Semantic Web ontology is a knowledge base to support the actual running of semantic Web, which formally defines the widely acknowledged knowledge and the relationships between knowledge in a domain. It is concretely expressed as the widely acknowledged concepts and the relationships between them in the domain. Concept lattice formally defined the concepts and the relationships between them. Although both the concept lattice and the ontology are knowledge bases, however, the former stands on mathematical rigorous feature, and the latter pursues the convenience of application. It is beneficial to build high-quality Semantic Web ontology that "practical domain→concept lattice→ontology" as the developing route.
     Most existing available ontologies are in English form, and there is no effective tool with integrated functions. The cognition to real world of human which is uncertain will certainly show fuzziness and roughness, and the rough concept is one of the basic forms of human cognition. Rough concept lattice is a knowledge base which is expressed as rough concepts and the relationships between them. Moreover the "practical domain→rough concept lattice→Chinese ontology" is applied to support the practical operation of the Semantic Web more closely to real-world, which is the research target and technical route of this paper. Formal context determines the complex degree of rough concept lattice, so this paper mainly researches formal context extracted from data source.

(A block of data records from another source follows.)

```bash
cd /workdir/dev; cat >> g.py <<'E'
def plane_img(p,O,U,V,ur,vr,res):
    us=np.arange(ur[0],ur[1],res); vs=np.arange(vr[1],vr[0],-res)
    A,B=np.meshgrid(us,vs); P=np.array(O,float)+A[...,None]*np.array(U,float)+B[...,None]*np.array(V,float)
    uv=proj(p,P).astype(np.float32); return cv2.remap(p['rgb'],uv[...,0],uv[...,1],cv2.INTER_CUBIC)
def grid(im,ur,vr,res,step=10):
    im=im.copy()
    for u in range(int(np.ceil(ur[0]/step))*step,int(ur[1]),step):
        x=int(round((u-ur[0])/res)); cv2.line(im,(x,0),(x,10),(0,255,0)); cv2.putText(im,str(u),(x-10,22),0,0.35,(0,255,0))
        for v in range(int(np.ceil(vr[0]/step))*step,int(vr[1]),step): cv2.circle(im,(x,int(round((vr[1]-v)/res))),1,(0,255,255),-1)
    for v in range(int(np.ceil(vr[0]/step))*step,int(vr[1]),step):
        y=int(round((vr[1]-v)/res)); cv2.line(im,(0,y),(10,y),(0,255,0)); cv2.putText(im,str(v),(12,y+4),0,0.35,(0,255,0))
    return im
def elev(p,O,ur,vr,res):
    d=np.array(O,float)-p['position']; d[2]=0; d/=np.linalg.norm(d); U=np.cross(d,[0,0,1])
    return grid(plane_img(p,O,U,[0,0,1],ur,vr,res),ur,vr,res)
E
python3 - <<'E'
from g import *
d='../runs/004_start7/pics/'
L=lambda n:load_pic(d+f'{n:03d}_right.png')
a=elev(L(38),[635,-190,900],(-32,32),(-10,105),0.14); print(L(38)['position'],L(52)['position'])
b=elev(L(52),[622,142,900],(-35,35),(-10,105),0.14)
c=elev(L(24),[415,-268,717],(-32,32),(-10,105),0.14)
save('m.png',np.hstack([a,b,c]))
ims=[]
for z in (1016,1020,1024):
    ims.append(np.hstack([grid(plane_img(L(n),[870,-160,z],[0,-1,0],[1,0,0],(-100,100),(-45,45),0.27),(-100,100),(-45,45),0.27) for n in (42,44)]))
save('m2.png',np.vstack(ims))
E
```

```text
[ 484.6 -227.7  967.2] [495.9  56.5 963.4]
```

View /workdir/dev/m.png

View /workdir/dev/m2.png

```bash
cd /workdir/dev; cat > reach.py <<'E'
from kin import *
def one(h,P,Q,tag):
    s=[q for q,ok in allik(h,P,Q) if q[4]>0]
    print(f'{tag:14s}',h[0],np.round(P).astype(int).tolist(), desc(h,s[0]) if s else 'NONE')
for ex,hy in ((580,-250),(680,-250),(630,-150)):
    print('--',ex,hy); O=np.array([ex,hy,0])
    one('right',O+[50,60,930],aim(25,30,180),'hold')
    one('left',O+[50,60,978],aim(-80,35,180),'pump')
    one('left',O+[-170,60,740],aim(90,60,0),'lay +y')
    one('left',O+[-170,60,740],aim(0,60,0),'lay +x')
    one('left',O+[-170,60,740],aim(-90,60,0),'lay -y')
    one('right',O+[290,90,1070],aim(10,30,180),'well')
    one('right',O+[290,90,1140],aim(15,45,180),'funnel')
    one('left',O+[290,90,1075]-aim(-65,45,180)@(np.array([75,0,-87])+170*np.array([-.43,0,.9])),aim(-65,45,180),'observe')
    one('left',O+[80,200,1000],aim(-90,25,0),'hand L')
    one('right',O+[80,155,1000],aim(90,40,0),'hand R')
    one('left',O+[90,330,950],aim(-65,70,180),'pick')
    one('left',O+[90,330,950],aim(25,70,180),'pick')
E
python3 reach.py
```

     First, extract formal context. This paper will take unstructured Chinese texts as the data source of formal context considering the practicality. To extract a concise formal context, the set of similar word set was proposed to reduce the redundancy caused by a single word.
     Second, reduce formal context. The reduction algorithm of formal context that corresponding to concept lattice is extended.
     Third, extract rough formal concepts. Rough formal concepts are extracted based on formal context reduced.
     Fourth, build rough concept lattice. Because the numbers of tuples of rough formal concept and formal concept are different, to achieve rough concept lattice building, the building algorithms of the concept lattice are researched and extended.
     Fifth, transform rough concept lattice forming semantic Web Chinese ontology. Based on the study of formal concept analysis applied to ontology building, rough concept lattice is processed to form the ontology prototype, and ontology description language is used to describe ontology, so as to transform rough concept lattice to semantic Web Chinese ontology.
     Finally, carry out example verification. The feasibility and practical value of the method of building semantic Web Chinese ontology based on rough concept lattice are verified by using 214 Chinese texts in traffic classes from Sogou Labs as the data source.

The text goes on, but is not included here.